5-HT(4) receptors mediate circular muscle relaxation in both human and canine large intestine, but this phenomenon alone can not explain the improvement in colonic motility induced by selective 5-HT(4) receptor agonists in vivo. We set out to characterize 5-HT(4) receptor-mediated effects in longitudinal muscle strips of canine and human large intestine. Electrical field stimulation (EFS) was applied providing submaximal isotonic contractions. L-NOARG (0.1 mM) was continuously present in the organ bath to preclude nitric oxide-induced relaxation to EFS. The selective 5-HT(4) receptor agonist prucalopride (0.3 microM) enhanced EFS-evoked contractions, that were antagonized in both preparations by the selective 5-HT(4) receptor antagonist GR 113808 (0.1 microM). The prucalopride-induced increase was present in canine ascending and descending colon, but absent in rectum. Regional differences in response to prucalopride were not observed in human ascending and sigmoid colon and rectum. Incubation with atropine (1 microM) or tetrodotoxin (0.3 microM) inhibited EFS-induced contractions, which were then unaffected by prucalopride (0.3 microM) in both tissues. In the presence of methysergide (3 microM; both tissues) and granisetron (0.3 microM; only human tissues), 5-HT (0.3 microM) enhanced EFS-induced contractions, an effect that was antagonized by GR 113808 (0.1 microM). In the presence of atropine or tetrodotoxin, EFS-induced contractions were inhibited, leaving 5-HT (0.3 microM) ineffective in both preparations. This study demonstrates for the first time that in human and canine large intestine, 5-HT(4) receptors are located on cholinergic neurones, presumably mediating facilitating release of acetylcholine, resulting in enhanced longitudinal muscle contractility.
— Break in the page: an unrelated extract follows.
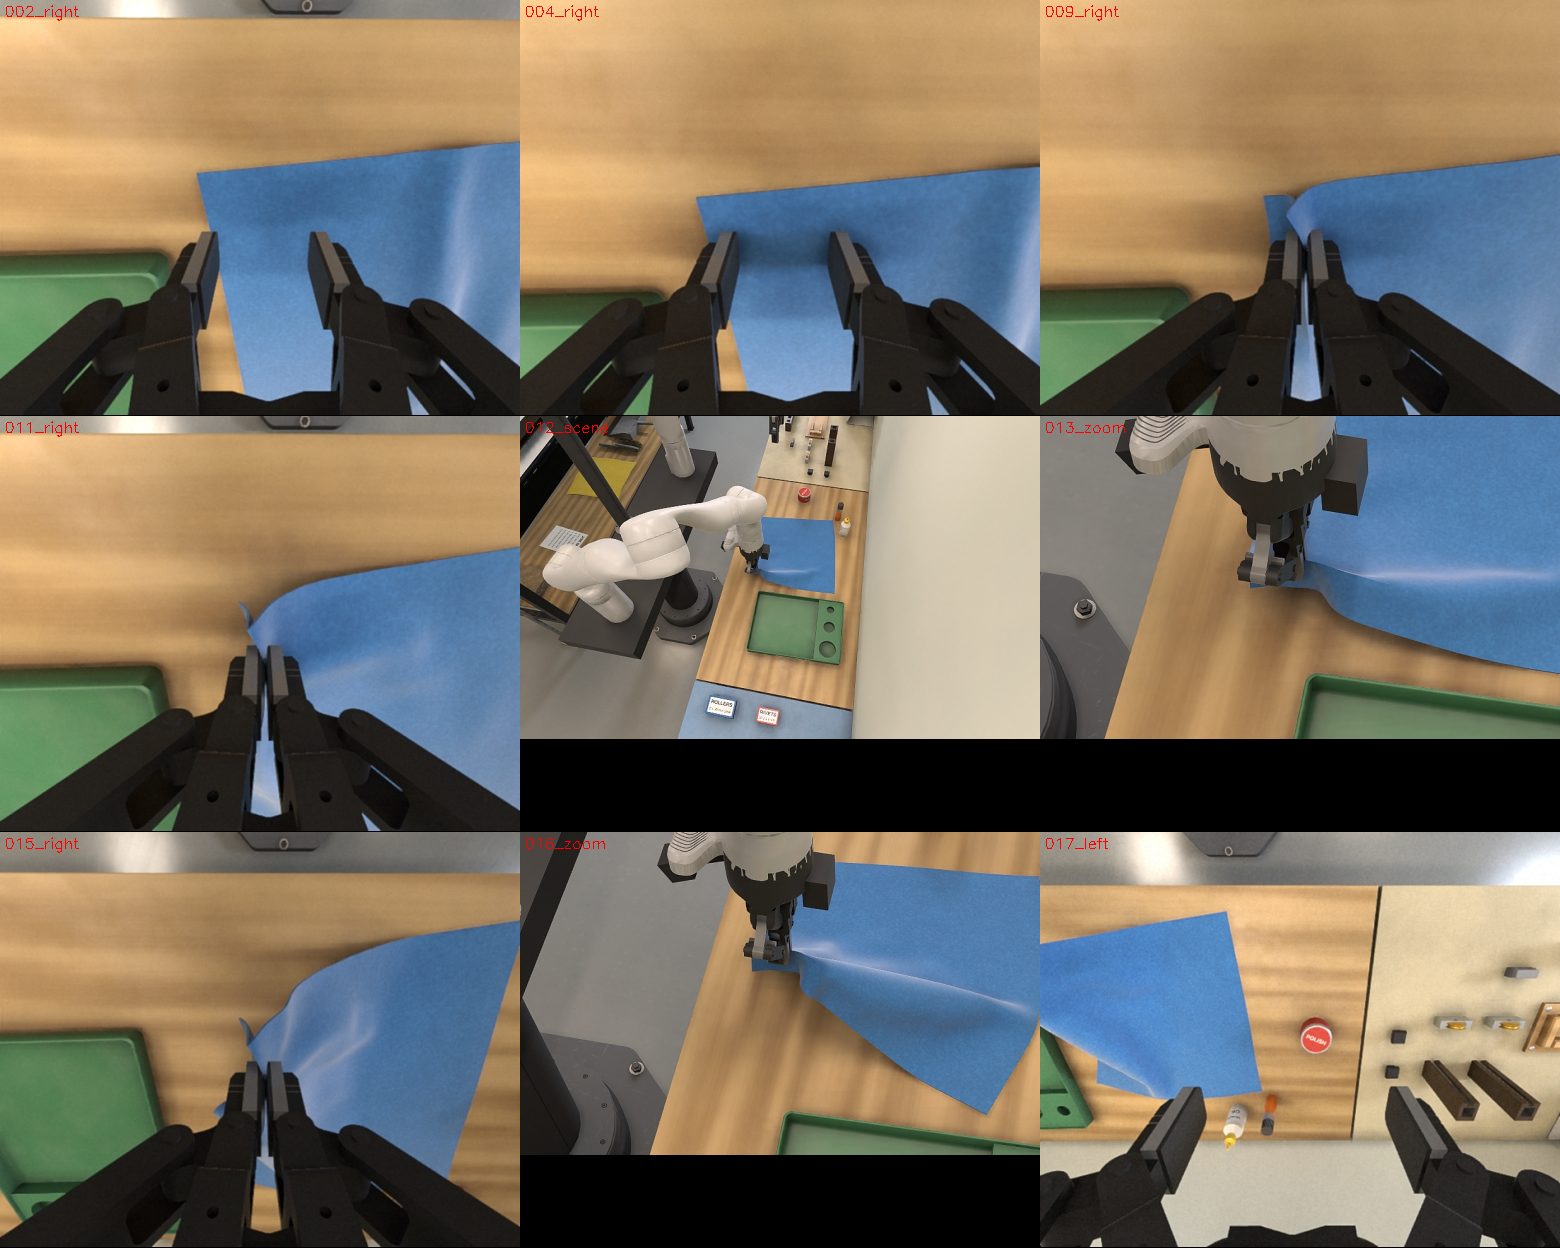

This study and previous circular muscle strip studies suggest that 5-HT(4) receptor agonism facilitates colonic propulsion via a coordinated combination of inhibition of circumferential resistance and enhancement of longitudinal muscle contractility.

摘要

5-羟色胺(5-HT)(4)受体介导人和犬类大肠的环形肌松弛,但仅这一现象无法解释选择性5-HT(4)受体激动剂在体内引起的结肠动力改善。我们着手研究5-HT(4)受体在人和犬类大肠纵行肌条中的介导作用。施加电场刺激(EFS)以产生次最大等张收缩。器官浴中持续存在L-硝基精氨酸(L-NOARG,0.1 mM)以防止一氧化氮诱导的对EFS的松弛作用。选择性5-HT(4)受体激动剂普芦卡必利(0.3 microM)增强了EFS诱发的收缩,在两种制剂中,该作用均被选择性5-HT(4)受体拮抗剂GR 113808(0.1 microM)拮抗。普芦卡必利诱导的增加在犬类升结肠和降结肠中存在,但在直肠中不存在。在人升结肠、乙状结肠和直肠中未观察到对普芦卡必利反应的区域差异。用阿托品(1 microM)或河豚毒素(0.3 microM)孵育可抑制EFS诱导的收缩,然后两种组织中的收缩均不受普芦卡必利(0.3 microM)影响。在存在麦角新碱(3 microM;两种组织)和格拉司琼(0.3 microM;仅人组织)的情况下,5-羟色胺(5-HT,0.3 microM)增强了EFS诱导的收缩,该作用被GR 113808(0.1 microM)拮抗。在存在阿托品或河豚毒素的情况下,EFS诱导的收缩受到抑制,使5-羟色胺(5-HT,0.3 microM)在两种制剂中均无效。本研究首次证明,在人和犬类大肠中,5-HT(4)受体位于胆碱能神经元上,可能介导促进乙酰胆碱释放,从而增强纵行肌收缩力。本研究和先前的环形肌条研究表明,5-HT(4)受体激动作用通过抑制周向阻力和增强纵行肌收缩力的协同组合促进结肠推进。